Activation of innate immunity is governed by a distinct set of sensors called pattern recognition receptors (PRRs) designed to recognize viruses and other pathogens. Rapid, sensitive and specific recognition of a pathogenic threat is key to successful immune defenses. However, chronic activation of innate immunity by unspecific self-recognition or prolonged signaling has to be avoided to prevent detrimental inflammation. Thus, PRR signaling has to be tightly controlled.

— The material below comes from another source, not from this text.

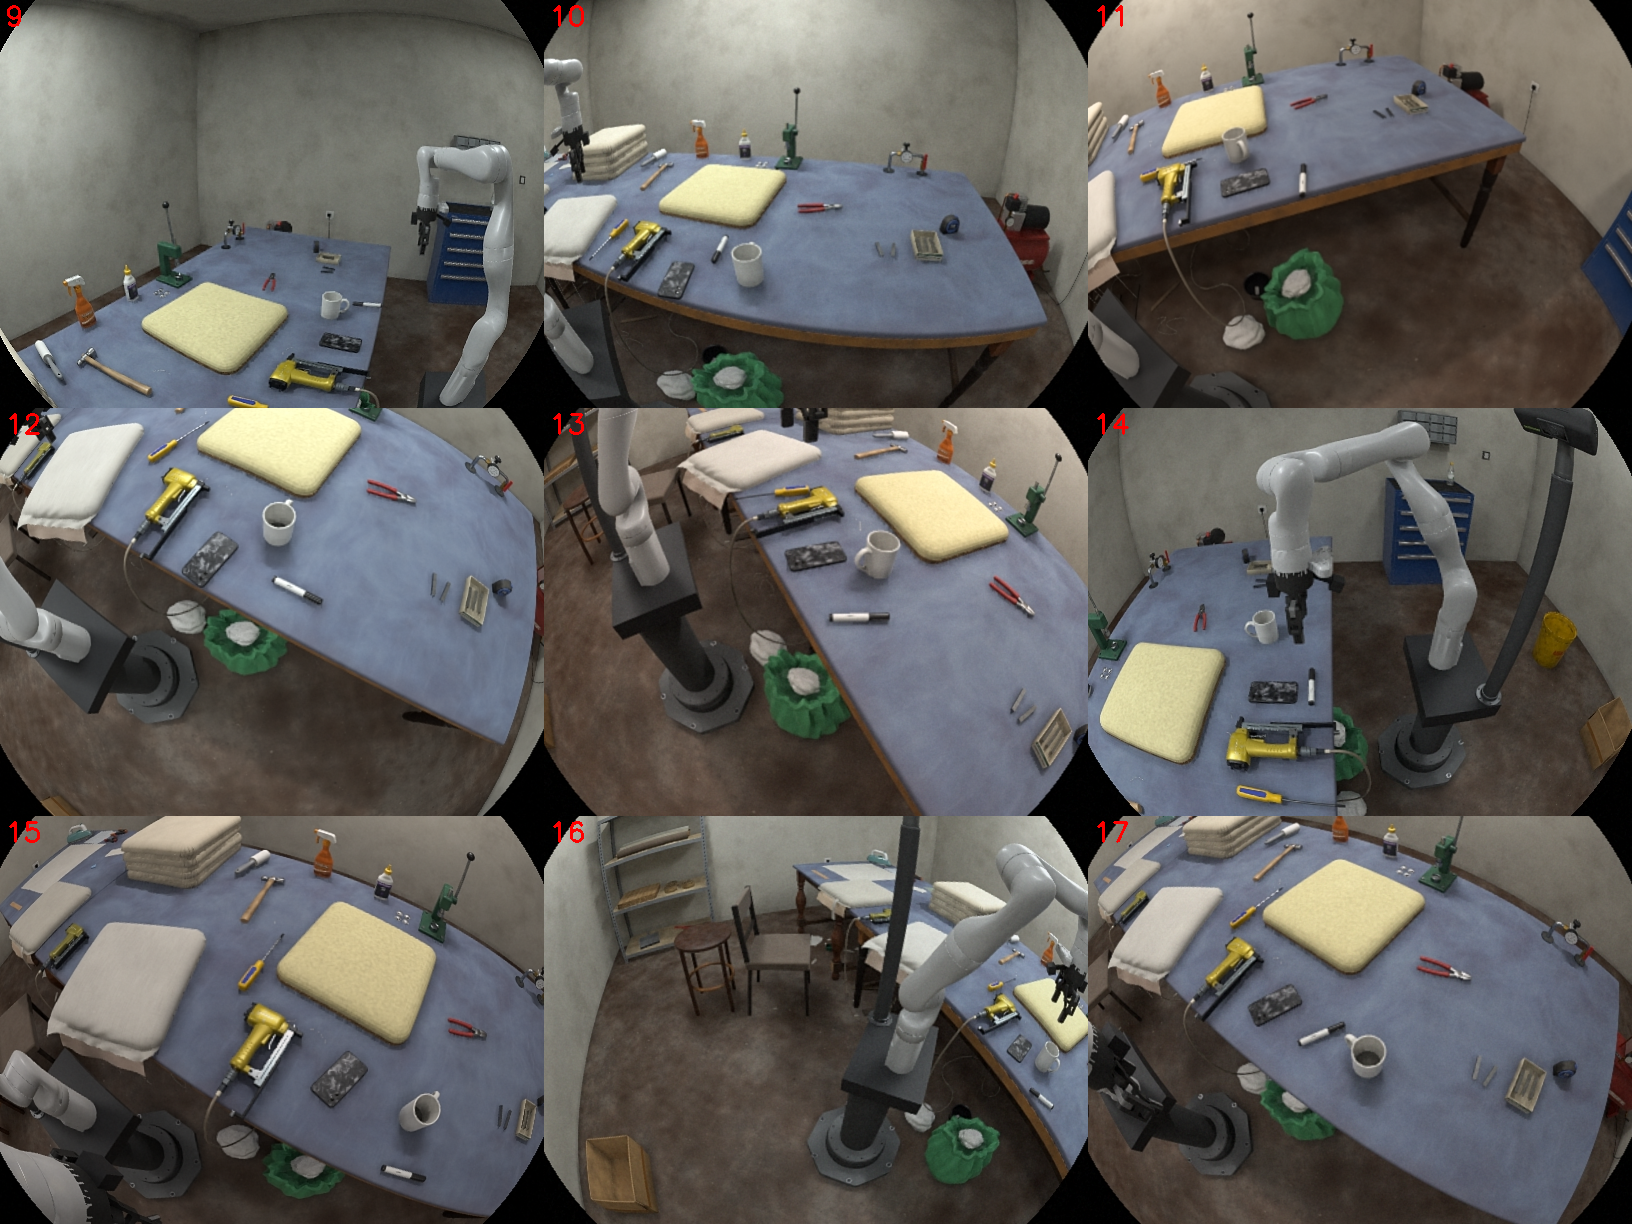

This is achieved by complex molecular mechanisms to avoid self-recognition, detect features unique to pathogens, and control proper termination of signaling. Our recent data demonstrates that intracellular RNA sensors like RIG-I and MDA5 require priming by virus-induced cytoskeleton disturbance. This allows these PRRs to be activated by recognizing their respective ligands. Furthermore, we show that the small cellular GTPase ARF1 is central to preventing self-recognition of mitochondrial DNA by the PRR cGAS, as well as for termination of cGAS-STING dependent signaling. These novel mechanisms further highlight the astonishing complexity and control of PRR signaling that allows to discriminate between the host and pathogen – to distinguish between friend and foe.